Gallery 2

Corner Reflectors

Light reflected off adjacent mirrors creates reverse images and a retro-reflector effect.

How it works

Look into the mirrors and see yourself upside-down!

Things to try or ask around the exhibit

  • Look at your image from various vantage points and guess at which point you will be able to see yourself in each mirror.
  • Can you get away from your own reflection?
  • Gently clap your hands and listen to hear whether the sound will bounce back to you.
  • Stare directly into the 3-point corner of the corner mirror. The eye that appears to be closer to the corner is your dominant eye!


If you can see a friend’s eyes in a mirror, they can see you!

Light bounces off a mirror’s reflective surface much like a ball bouncing off a hard surface. The angle at which it approaches is the angle at which it leaves.
To see yourself in a flat mirror, you need to stand directly in front of it. If you move to the side, light that bounces off you will hit the mirror at an angle and be reflected to someone who is standing at the other side of the mirror. So that person will see your reflection, while you see theirs!

The corner mirror in this exhibit is made of three mirrors that are all perpendicular to each other. Light first bounces off one mirror at the same angle at which it approached. It then hits a second mirror that is oriented at 90 degrees to the first mirror. This mirror serves to redirect the light back to its source along a path that is parallel to the original light beam. The net effect is that light is reflected off these mirrors and returned to its source. This type of mirror is also known as a retro-reflector.

Finding the science in your world

Bicycle reflectors are composed of many tiny corner reflectors that bounce the light from car headlights back into the driver’s eyes. A cyclist’s retro-reflector will beam light back at its source, but the cone of return is quite narrow. A driver sitting in a tall truck, bus or van will not see much of the reflected light, as they are seated too far above their headlights.
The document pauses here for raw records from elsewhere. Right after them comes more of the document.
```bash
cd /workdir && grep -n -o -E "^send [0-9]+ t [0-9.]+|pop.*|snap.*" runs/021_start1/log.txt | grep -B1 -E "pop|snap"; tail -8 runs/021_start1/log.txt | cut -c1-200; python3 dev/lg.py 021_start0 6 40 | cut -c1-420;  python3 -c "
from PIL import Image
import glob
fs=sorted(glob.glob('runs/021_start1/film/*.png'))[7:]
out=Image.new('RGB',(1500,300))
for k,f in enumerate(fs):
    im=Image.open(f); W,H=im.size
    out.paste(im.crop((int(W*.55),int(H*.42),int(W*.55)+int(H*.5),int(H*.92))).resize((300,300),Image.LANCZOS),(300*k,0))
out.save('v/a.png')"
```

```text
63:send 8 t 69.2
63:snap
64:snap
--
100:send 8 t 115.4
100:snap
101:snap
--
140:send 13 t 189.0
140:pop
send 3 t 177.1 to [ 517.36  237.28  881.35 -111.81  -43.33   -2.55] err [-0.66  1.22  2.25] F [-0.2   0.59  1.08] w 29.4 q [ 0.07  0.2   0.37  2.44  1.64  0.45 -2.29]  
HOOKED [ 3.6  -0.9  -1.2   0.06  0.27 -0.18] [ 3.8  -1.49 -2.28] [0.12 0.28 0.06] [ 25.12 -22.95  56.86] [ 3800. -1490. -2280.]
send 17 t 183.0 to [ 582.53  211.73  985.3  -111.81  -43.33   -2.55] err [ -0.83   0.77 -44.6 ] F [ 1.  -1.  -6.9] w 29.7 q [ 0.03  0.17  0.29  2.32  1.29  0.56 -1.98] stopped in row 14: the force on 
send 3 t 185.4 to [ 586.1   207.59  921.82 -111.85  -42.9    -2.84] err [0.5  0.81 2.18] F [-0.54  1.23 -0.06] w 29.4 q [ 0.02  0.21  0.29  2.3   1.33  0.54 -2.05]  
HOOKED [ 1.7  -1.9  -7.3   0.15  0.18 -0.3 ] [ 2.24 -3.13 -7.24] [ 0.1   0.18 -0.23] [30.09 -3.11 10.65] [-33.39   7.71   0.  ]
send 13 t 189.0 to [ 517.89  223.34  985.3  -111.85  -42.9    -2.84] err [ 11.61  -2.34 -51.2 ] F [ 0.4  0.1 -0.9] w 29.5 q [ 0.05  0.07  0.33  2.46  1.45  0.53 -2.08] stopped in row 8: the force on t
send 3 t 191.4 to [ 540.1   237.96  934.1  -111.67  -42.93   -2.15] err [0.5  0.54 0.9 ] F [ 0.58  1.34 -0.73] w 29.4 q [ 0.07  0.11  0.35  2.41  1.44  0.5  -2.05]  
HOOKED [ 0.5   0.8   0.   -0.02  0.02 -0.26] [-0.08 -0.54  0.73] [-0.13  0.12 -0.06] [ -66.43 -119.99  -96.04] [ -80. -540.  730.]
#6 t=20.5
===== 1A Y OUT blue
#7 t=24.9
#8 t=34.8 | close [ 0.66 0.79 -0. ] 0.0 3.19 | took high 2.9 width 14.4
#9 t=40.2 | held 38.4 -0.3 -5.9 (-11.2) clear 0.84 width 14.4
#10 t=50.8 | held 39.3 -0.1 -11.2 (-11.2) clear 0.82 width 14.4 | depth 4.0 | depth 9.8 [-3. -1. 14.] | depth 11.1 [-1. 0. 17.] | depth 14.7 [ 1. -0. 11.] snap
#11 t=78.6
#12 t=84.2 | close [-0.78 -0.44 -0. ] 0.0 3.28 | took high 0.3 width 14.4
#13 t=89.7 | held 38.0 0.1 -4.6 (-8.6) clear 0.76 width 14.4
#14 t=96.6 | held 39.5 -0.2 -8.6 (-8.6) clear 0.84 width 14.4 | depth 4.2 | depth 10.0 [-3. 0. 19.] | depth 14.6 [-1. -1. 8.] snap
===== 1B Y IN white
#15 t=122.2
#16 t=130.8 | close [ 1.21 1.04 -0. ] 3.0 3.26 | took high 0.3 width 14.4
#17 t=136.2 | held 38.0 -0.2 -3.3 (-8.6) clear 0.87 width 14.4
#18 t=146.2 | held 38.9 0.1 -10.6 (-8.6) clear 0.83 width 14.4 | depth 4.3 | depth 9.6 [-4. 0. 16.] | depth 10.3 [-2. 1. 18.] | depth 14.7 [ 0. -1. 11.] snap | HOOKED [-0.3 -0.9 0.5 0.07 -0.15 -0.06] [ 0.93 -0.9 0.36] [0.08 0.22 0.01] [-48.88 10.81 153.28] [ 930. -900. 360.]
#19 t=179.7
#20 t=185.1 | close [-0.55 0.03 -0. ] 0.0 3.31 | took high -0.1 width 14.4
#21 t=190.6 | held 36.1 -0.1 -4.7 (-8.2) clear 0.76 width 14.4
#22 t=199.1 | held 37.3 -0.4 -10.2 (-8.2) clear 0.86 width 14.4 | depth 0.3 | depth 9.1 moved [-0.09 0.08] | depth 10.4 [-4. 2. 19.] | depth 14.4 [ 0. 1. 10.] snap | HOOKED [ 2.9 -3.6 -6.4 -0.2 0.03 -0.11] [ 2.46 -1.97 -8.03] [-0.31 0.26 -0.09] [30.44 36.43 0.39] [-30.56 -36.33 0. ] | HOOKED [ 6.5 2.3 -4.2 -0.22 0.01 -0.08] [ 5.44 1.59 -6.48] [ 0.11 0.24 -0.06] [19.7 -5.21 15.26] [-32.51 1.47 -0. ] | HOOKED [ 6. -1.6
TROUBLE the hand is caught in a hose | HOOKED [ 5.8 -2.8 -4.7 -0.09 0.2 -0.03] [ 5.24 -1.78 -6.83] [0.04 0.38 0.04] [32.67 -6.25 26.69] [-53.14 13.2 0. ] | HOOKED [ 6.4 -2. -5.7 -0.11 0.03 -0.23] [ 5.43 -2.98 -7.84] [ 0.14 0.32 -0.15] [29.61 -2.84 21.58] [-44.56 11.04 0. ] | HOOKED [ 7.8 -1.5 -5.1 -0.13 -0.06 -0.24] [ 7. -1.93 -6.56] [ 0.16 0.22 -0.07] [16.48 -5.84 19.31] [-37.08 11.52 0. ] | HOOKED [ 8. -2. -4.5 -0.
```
This is why cyclists should use rear lights as well as rear reflectors.

NASA uses a retro-reflector on the moon to track its distance from Earth in the Lunar Laser Ranging Experiment. Scientists time how long a laser beam takes to travel to the moon and back and use this to calculate the moon’s distance (average is 384,467 km).

Radar reflectors are also mounted on sailing boats. These reflect radio signals from other boats, helping sailors detect each other when visibility is low.

Have you heard of the Venus Effect? The phrase comes from paintings of the goddess Venus who is looking into a mirror. People assume that Venus is admiring herself even though her face is pointed directly at the viewer of the painting, meaning that she is actually staring at the viewer instead!

This is often used in movies. The actor appears to be looking at themselves in the mirror, but if we can see the actor’s reflection, they can actually see the camera’s reflection instead!